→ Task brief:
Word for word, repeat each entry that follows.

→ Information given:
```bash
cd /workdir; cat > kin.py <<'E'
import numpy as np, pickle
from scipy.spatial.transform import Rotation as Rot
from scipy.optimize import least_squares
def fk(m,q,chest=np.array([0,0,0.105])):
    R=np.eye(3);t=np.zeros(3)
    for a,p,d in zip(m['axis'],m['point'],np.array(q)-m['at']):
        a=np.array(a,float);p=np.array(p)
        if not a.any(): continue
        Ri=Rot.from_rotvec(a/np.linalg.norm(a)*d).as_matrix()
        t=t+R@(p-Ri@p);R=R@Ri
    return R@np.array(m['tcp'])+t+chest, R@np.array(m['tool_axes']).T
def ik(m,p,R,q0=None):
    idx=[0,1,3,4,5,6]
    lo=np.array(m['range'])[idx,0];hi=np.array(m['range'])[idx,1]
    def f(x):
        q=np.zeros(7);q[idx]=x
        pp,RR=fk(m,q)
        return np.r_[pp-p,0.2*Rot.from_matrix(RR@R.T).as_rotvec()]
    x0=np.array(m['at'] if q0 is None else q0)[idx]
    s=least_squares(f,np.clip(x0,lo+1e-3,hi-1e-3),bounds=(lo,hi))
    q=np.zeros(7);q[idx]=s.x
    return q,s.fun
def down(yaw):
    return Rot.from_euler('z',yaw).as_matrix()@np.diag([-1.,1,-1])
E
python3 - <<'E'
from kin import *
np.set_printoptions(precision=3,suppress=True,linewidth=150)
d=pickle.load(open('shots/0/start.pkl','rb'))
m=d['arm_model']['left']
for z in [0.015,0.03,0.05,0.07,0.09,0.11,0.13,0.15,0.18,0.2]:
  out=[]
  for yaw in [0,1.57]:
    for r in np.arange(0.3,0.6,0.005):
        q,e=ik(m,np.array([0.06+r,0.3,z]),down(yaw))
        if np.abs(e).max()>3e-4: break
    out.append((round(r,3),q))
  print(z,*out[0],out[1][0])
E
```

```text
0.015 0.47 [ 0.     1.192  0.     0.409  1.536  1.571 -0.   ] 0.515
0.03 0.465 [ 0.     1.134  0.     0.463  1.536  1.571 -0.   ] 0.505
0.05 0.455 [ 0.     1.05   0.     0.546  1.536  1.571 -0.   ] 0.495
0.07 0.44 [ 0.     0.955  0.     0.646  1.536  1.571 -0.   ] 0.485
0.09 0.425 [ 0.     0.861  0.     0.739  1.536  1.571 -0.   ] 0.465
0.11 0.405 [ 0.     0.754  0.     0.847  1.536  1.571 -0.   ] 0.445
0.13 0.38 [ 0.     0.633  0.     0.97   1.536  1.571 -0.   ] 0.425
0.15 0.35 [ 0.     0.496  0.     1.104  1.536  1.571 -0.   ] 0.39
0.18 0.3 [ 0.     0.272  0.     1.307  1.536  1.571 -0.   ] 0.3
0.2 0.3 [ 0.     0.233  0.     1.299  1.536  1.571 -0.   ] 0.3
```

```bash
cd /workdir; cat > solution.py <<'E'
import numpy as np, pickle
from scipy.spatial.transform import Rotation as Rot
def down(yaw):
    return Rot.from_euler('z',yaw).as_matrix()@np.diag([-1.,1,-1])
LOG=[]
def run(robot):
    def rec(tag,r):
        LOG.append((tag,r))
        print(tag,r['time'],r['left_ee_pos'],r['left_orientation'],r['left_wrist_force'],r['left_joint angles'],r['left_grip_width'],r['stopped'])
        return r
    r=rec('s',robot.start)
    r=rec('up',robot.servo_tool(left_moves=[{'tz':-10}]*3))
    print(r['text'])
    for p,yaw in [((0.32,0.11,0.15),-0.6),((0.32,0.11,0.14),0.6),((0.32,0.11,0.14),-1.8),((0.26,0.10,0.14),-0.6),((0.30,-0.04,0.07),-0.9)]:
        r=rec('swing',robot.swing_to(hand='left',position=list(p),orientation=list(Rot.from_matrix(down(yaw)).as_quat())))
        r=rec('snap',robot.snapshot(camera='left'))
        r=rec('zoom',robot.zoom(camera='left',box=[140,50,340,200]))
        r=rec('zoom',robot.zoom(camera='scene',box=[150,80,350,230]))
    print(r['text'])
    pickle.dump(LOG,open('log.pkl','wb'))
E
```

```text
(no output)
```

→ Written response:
```bash
cd /workdir; cat > kin.py <<'E'
import numpy as np, pickle
from scipy.spatial.transform import Rotation as Rot
from scipy.optimize import least_squares
def fk(m,q,chest=np.array([0,0,0.105])):
    R=np.eye(3);t=np.zeros(3)
    for a,p,d in zip(m['axis'],m['point'],np.array(q)-m['at']):
        a=np.array(a,float);p=np.array(p)
        if not a.any(): continue
        Ri=Rot.from_rotvec(a/np.linalg.norm(a)*d).as_matrix()
        t=t+R@(p-Ri@p);R=R@Ri
    return R@np.array(m['tcp'])+t+chest, R@np.array(m['tool_axes']).T
def ik(m,p,R,q0=None):
    idx=[0,1,3,4,5,6]
    lo=np.array(m['range'])[idx,0];hi=np.array(m['range'])[idx,1]
    def f(x):
        q=np.zeros(7);q[idx]=x
        pp,RR=fk(m,q)
        return np.r_[pp-p,0.2*Rot.from_matrix(RR@R.T).as_rotvec()]
    x0=np.array(m['at'] if q0 is None else q0)[idx]
    s=least_squares(f,np.clip(x0,lo+1e-3,hi-1e-3),bounds=(lo,hi))
    q=np.zeros(7);q[idx]=s.x
    return q,s.fun
def down(yaw):
    return Rot.from_euler('z',yaw).as_matrix()@np.diag([-1.,1,-1])
E
python3 - <<'E'
from kin import *
np.set_printoptions(precision=3,suppress=True,linewidth=150)
d=pickle.load(open('shots/0/start.pkl','rb'))
m=d['arm_model']['left']
for z in [0.015,0.03,0.05,0.07,0.09,0.11,0.13,0.15,0.18,0.2]:
  out=[]
  for yaw in [0,1.57]:
    for r in np.arange(0.3,0.6,0.005):
        q,e=ik(m,np.array([0.06+r,0.3,z]),down(yaw))
        if np.abs(e).max()>3e-4: break
    out.append((round(r,3),q))
  print(z,*out[0],out[1][0])
E
```

```text
0.015 0.47 [ 0.     1.192  0.     0.409  1.536  1.571 -0.   ] 0.515
0.03 0.465 [ 0.     1.134  0.     0.463  1.536  1.571 -0.   ] 0.505
0.05 0.455 [ 0.     1.05   0.     0.546  1.536  1.571 -0.   ] 0.495
0.07 0.44 [ 0.     0.955  0.     0.646  1.536  1.571 -0.   ] 0.485
0.09 0.425 [ 0.     0.861  0.     0.739  1.536  1.571 -0.   ] 0.465
0.11 0.405 [ 0.     0.754  0.     0.847  1.536  1.571 -0.   ] 0.445
0.13 0.38 [ 0.     0.633  0.     0.97   1.536  1.571 -0.   ] 0.425
0.15 0.35 [ 0.     0.496  0.     1.104  1.536  1.571 -0.   ] 0.39
0.18 0.3 [ 0.     0.272  0.     1.307  1.536  1.571 -0.   ] 0.3
0.2 0.3 [ 0.     0.233  0.     1.299  1.536  1.571 -0.   ] 0.3
```

```bash
cd /workdir; cat > solution.py <<'E'
import numpy as np, pickle
from scipy.spatial.transform import Rotation as Rot
def down(yaw):
    return Rot.from_euler('z',yaw).as_matrix()@np.diag([-1.,1,-1])
LOG=[]
def run(robot):
    def rec(tag,r):
        LOG.append((tag,r))
        print(tag,r['time'],r['left_ee_pos'],r['left_orientation'],r['left_wrist_force'],r['left_joint angles'],r['left_grip_width'],r['stopped'])
        return r
    r=rec('s',robot.start)
    r=rec('up',robot.servo_tool(left_moves=[{'tz':-10}]*3))
    print(r['text'])
    for p,yaw in [((0.32,0.11,0.15),-0.6),((0.32,0.11,0.14),0.6),((0.32,0.11,0.14),-1.8),((0.26,0.10,0.14),-0.6),((0.30,-0.04,0.07),-0.9)]:
        r=rec('swing',robot.swing_to(hand='left',position=list(p),orientation=list(Rot.from_matrix(down(yaw)).as_quat())))
        r=rec('snap',robot.snapshot(camera='left'))
        r=rec('zoom',robot.zoom(camera='left',box=[140,50,340,200]))
        r=rec('zoom',robot.zoom(camera='scene',box=[150,80,350,230]))
    print(r['text'])
    pickle.dump(LOG,open('log.pkl','wb'))
E
```

```text
(no output)
```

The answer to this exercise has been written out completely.